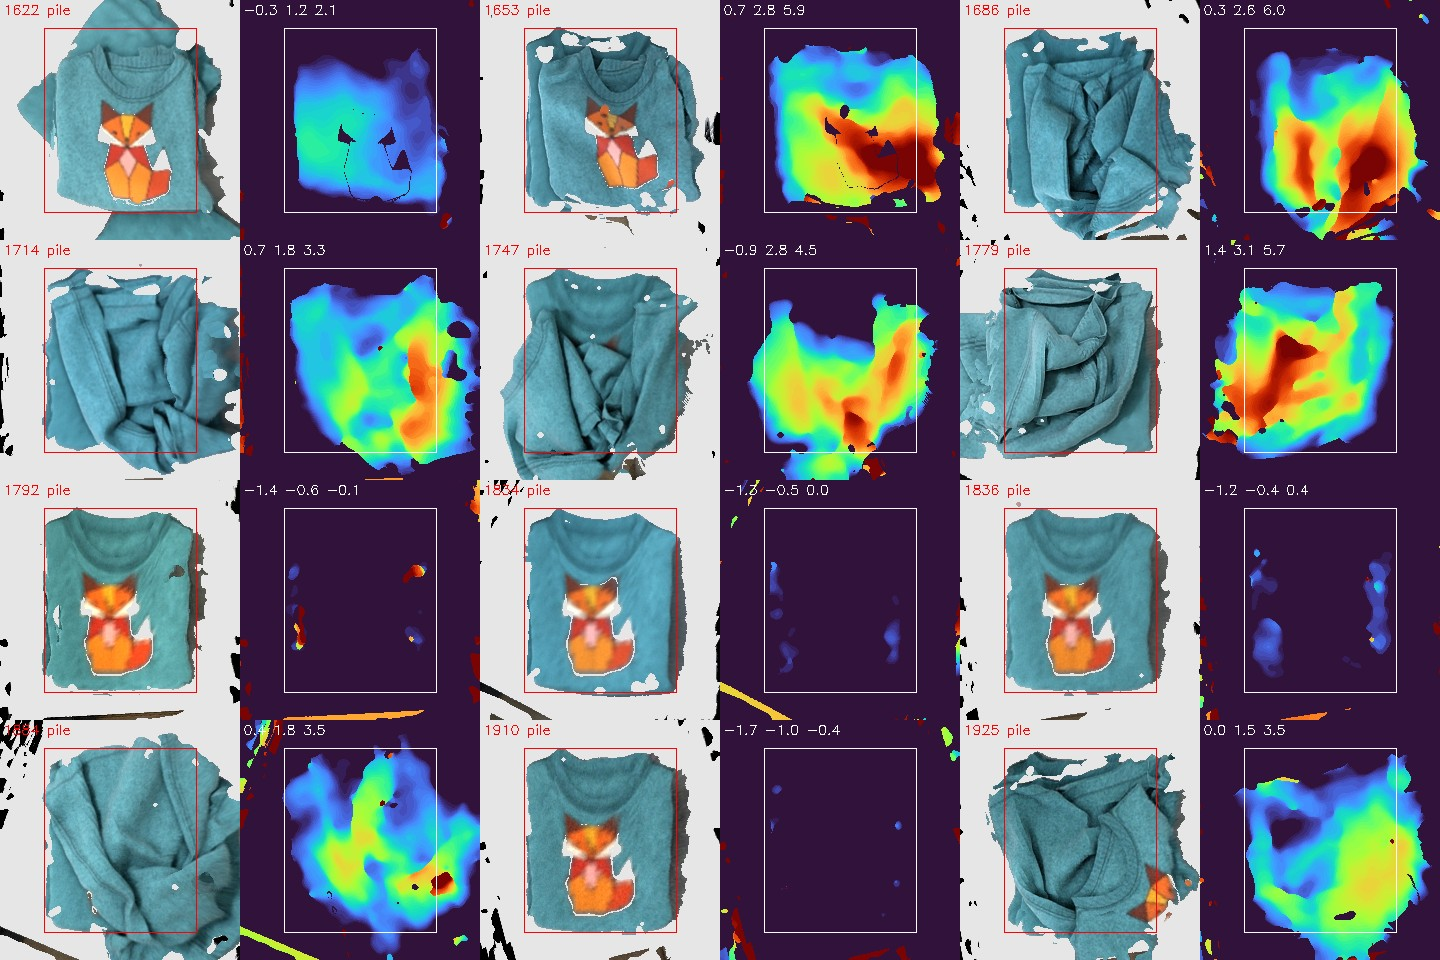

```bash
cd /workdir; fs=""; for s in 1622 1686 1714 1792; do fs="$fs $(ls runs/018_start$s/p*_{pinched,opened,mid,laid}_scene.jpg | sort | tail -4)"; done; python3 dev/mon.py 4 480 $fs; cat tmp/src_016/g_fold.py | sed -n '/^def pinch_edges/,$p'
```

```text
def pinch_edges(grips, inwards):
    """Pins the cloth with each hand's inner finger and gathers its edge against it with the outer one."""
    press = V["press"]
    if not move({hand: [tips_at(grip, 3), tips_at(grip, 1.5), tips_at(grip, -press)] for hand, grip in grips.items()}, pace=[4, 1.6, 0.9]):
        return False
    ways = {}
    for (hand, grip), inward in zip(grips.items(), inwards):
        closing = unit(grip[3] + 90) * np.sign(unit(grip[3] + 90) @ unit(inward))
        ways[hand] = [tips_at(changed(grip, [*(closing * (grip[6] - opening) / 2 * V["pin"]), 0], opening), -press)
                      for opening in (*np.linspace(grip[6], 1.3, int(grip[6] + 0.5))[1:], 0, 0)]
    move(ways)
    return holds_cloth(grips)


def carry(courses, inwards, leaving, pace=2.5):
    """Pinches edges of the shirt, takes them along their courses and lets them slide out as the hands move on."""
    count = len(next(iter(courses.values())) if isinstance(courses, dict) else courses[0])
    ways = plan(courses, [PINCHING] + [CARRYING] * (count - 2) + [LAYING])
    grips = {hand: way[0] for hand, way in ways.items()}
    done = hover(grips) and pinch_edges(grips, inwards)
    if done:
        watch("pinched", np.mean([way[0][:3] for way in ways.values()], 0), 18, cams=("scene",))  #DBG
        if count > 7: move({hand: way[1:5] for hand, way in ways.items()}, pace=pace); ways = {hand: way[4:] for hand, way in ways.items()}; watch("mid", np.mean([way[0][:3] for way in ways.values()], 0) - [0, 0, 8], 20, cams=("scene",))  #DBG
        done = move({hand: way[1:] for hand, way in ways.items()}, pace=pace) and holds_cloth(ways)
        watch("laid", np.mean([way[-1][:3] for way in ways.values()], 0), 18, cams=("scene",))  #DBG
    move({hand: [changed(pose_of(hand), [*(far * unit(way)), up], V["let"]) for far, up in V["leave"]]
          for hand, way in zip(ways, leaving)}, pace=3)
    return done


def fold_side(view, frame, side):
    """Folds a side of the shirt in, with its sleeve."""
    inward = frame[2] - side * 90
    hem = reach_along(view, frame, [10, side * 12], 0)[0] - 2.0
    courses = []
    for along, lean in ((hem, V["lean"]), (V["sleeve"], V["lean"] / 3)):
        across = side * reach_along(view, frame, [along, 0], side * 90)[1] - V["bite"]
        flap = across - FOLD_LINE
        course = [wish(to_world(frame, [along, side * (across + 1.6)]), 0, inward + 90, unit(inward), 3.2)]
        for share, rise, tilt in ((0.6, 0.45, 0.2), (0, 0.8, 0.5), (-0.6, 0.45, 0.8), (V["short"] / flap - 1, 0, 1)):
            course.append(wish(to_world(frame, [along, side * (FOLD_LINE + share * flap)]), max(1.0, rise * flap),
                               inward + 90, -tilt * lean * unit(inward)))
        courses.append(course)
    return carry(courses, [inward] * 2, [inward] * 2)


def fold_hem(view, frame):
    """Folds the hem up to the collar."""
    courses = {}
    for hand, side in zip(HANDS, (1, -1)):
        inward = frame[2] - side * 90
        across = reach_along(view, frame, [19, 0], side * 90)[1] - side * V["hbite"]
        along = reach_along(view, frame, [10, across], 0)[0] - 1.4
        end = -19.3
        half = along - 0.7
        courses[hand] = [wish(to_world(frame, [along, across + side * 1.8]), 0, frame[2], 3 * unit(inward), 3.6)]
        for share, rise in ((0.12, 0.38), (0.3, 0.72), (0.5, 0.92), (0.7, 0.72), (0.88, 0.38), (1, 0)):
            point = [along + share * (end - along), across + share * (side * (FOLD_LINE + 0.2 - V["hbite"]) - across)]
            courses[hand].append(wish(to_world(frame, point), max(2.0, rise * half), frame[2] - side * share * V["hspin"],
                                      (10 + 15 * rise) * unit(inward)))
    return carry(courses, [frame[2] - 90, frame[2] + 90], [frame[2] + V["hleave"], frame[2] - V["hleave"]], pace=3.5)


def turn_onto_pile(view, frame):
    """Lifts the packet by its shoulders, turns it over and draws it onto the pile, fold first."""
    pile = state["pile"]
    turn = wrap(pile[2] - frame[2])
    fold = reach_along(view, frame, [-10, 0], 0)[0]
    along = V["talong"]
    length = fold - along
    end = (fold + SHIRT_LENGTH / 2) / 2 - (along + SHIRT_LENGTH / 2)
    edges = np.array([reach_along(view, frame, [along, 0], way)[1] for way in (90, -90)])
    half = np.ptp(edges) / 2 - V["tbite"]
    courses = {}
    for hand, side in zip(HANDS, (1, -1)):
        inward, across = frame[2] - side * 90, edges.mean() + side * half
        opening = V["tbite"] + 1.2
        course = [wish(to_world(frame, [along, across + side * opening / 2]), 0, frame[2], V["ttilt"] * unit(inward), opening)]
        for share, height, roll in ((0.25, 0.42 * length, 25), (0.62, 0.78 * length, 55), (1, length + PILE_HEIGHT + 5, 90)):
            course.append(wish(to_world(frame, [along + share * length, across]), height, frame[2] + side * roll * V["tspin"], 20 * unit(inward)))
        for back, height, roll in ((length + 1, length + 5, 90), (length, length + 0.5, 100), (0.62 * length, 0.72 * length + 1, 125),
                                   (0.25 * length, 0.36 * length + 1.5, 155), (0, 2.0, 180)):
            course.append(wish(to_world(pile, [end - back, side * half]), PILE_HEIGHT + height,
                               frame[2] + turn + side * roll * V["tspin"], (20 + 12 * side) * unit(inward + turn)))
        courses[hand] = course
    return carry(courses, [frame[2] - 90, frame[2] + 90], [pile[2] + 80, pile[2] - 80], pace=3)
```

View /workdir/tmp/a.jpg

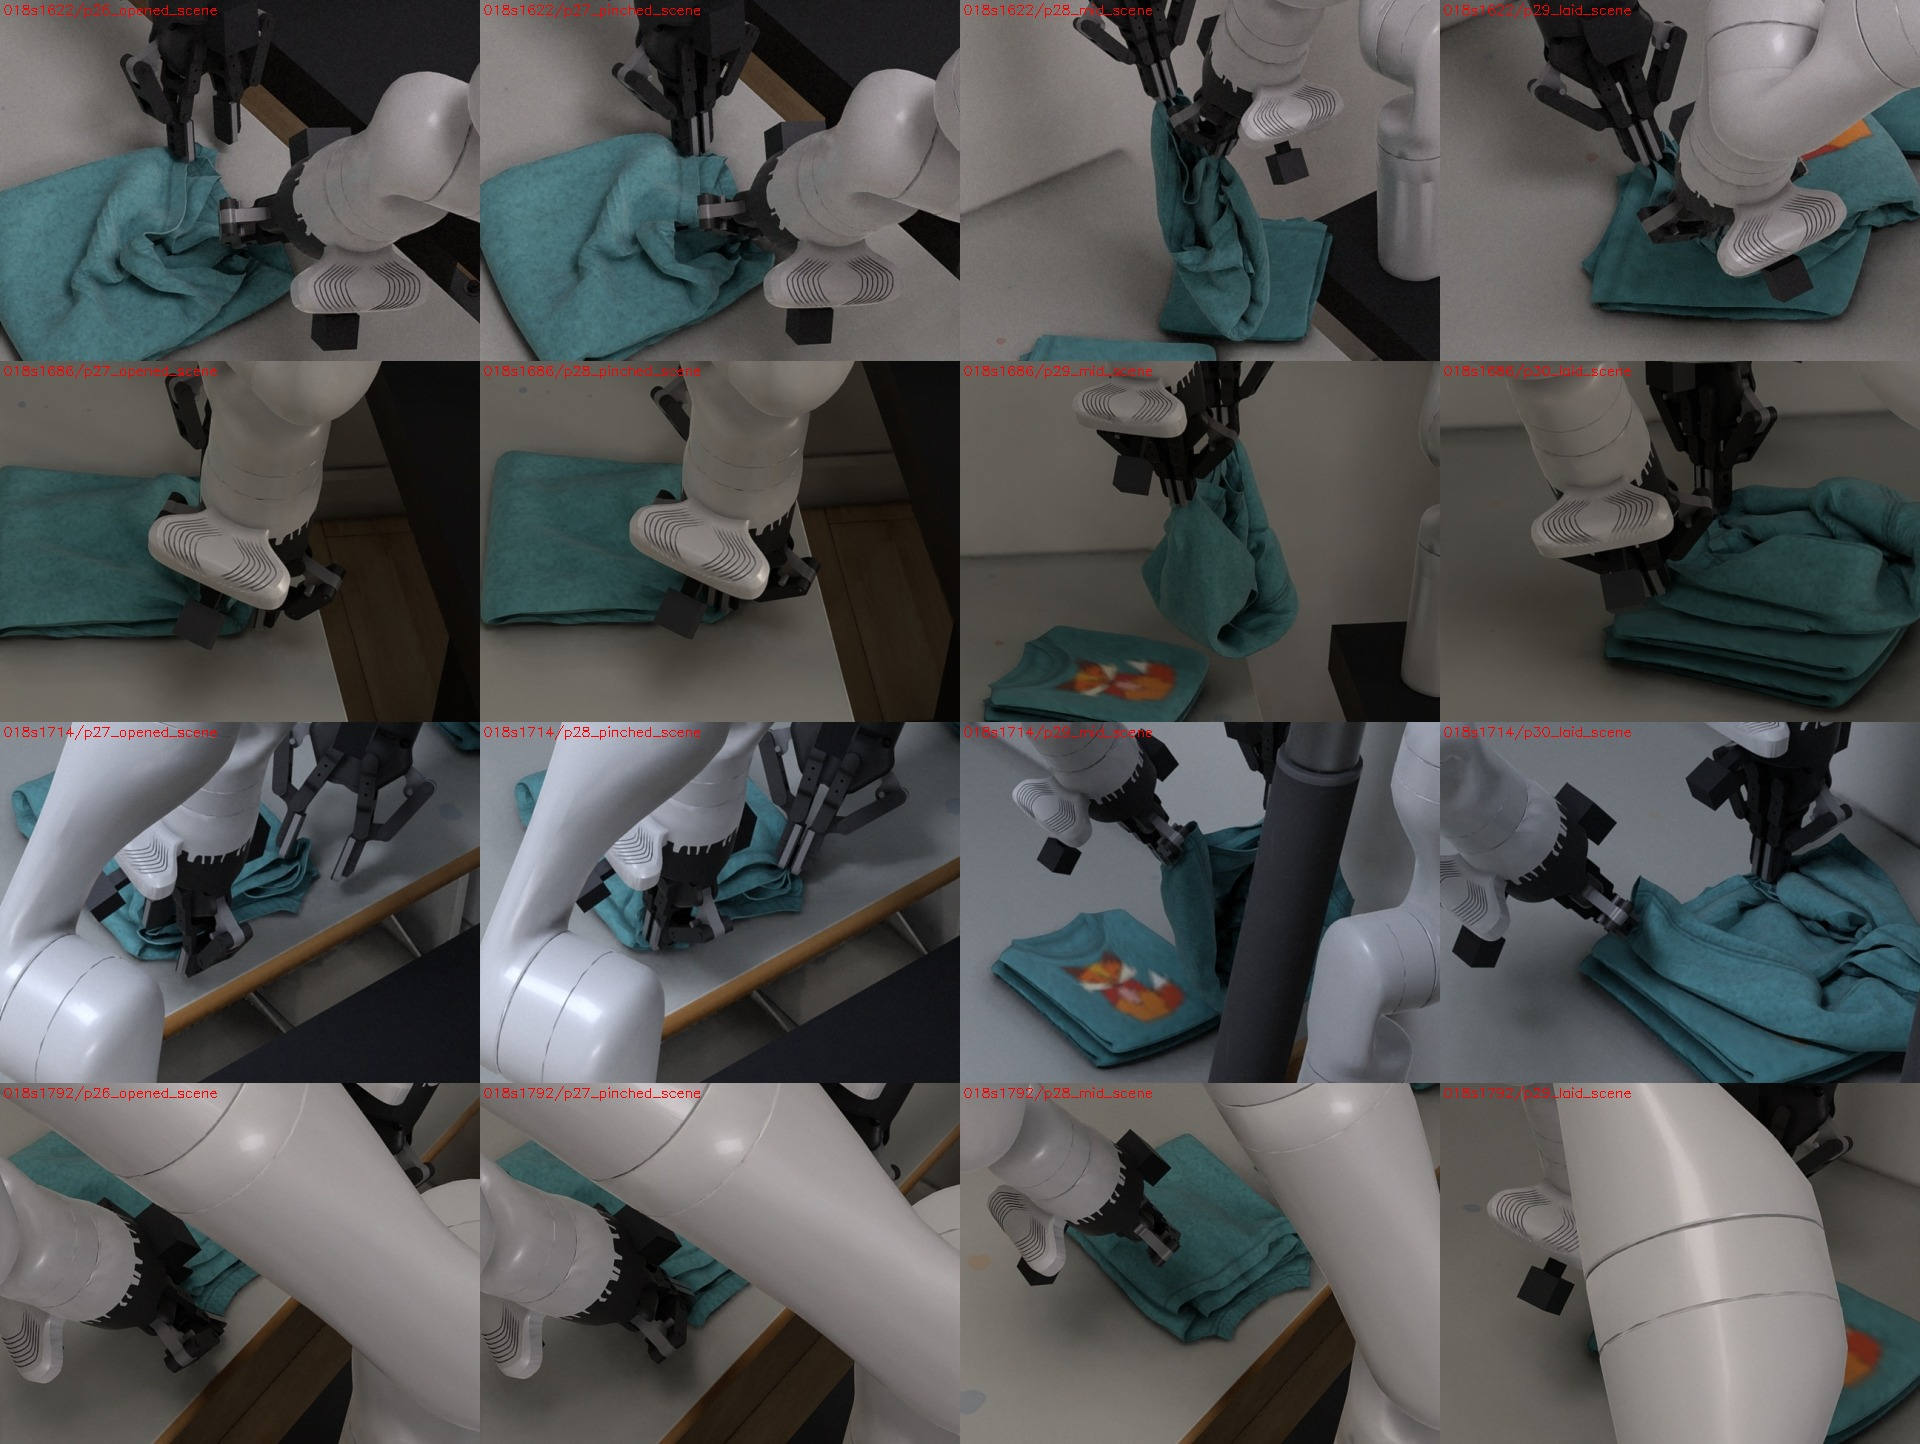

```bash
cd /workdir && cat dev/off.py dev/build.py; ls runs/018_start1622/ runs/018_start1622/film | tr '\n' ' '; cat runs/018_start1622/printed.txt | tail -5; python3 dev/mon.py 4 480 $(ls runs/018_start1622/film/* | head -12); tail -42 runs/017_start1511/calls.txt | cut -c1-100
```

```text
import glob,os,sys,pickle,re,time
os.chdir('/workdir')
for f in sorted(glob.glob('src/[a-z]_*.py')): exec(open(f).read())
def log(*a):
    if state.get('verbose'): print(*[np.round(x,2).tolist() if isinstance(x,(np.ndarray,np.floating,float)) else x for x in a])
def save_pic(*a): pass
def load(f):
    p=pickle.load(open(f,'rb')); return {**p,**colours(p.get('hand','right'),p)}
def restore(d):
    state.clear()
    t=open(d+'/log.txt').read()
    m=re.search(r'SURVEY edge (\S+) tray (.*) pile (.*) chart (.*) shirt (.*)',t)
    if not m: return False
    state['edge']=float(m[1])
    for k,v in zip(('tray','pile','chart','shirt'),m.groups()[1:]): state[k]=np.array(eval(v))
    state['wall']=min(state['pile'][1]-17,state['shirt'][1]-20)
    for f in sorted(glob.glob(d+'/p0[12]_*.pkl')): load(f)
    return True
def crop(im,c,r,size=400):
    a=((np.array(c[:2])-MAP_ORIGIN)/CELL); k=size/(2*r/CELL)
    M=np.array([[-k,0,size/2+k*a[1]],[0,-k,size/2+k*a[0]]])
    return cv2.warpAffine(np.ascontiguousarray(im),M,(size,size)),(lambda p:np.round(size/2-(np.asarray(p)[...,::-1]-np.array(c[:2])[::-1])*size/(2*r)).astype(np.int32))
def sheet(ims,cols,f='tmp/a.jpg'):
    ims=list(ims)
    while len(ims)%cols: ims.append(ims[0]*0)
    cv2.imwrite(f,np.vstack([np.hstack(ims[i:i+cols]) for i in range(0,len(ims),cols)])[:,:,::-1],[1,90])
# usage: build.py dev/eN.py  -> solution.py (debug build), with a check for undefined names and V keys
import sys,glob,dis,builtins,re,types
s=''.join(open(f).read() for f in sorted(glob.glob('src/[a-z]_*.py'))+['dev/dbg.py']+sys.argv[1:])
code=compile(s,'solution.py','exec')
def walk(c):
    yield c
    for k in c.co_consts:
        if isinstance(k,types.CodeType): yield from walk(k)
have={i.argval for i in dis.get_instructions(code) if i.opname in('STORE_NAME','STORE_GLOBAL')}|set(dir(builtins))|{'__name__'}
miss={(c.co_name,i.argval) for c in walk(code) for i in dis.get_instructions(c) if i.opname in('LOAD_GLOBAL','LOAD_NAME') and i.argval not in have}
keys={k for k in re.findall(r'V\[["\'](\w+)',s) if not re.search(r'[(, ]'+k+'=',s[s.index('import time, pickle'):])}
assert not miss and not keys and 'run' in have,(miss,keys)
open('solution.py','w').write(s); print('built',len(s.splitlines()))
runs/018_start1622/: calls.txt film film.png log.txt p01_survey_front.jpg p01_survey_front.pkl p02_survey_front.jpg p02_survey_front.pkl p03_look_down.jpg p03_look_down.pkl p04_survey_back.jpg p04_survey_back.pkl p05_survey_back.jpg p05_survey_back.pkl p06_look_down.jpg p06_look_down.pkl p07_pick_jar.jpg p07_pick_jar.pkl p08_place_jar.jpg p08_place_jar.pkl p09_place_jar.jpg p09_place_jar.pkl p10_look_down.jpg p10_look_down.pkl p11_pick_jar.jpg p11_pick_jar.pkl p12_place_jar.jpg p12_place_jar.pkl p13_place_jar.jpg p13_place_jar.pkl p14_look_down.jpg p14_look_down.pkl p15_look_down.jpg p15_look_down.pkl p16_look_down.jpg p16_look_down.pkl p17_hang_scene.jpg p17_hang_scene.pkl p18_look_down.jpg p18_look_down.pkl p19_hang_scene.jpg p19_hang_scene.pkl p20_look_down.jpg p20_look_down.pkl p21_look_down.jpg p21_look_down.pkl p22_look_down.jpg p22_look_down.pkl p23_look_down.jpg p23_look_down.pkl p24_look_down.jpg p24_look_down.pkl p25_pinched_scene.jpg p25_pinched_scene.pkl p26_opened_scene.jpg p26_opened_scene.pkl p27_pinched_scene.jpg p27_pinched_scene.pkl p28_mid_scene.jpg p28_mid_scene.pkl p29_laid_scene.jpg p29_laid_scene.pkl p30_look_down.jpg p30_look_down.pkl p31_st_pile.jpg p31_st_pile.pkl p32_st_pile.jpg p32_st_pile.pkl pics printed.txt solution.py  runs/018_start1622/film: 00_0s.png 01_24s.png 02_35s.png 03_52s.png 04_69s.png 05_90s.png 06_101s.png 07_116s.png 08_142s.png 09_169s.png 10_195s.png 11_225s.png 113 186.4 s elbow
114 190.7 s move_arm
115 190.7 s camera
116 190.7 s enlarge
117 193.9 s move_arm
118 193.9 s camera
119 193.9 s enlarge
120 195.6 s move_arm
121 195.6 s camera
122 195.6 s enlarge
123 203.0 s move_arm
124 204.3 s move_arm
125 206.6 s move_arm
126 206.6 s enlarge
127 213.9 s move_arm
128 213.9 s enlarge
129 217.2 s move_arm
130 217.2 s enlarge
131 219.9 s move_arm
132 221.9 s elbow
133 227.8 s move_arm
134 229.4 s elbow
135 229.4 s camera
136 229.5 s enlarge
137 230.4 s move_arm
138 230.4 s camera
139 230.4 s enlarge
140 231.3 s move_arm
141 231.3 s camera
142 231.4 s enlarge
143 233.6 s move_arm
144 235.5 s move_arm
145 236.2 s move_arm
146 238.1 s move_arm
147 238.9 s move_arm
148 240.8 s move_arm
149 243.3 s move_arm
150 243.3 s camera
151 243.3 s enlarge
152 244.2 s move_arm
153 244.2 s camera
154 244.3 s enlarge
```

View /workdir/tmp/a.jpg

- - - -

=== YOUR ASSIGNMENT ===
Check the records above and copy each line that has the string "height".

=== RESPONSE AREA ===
        for share, height, roll in ((0.25, 0.42 * length, 25), (0.62, 0.78 * length, 55), (1, length + PILE_HEIGHT + 5, 90)):
            course.append(wish(to_world(frame, [along + share * length, across]), height, frame[2] + side * roll * V["tspin"], 20 * unit(inward)))
        for back, height, roll in ((length + 1, length + 5, 90), (length, length + 0.5, 100), (0.62 * length, 0.72 * length + 1, 125),
            course.append(wish(to_world(pile, [end - back, side * half]), PILE_HEIGHT + height,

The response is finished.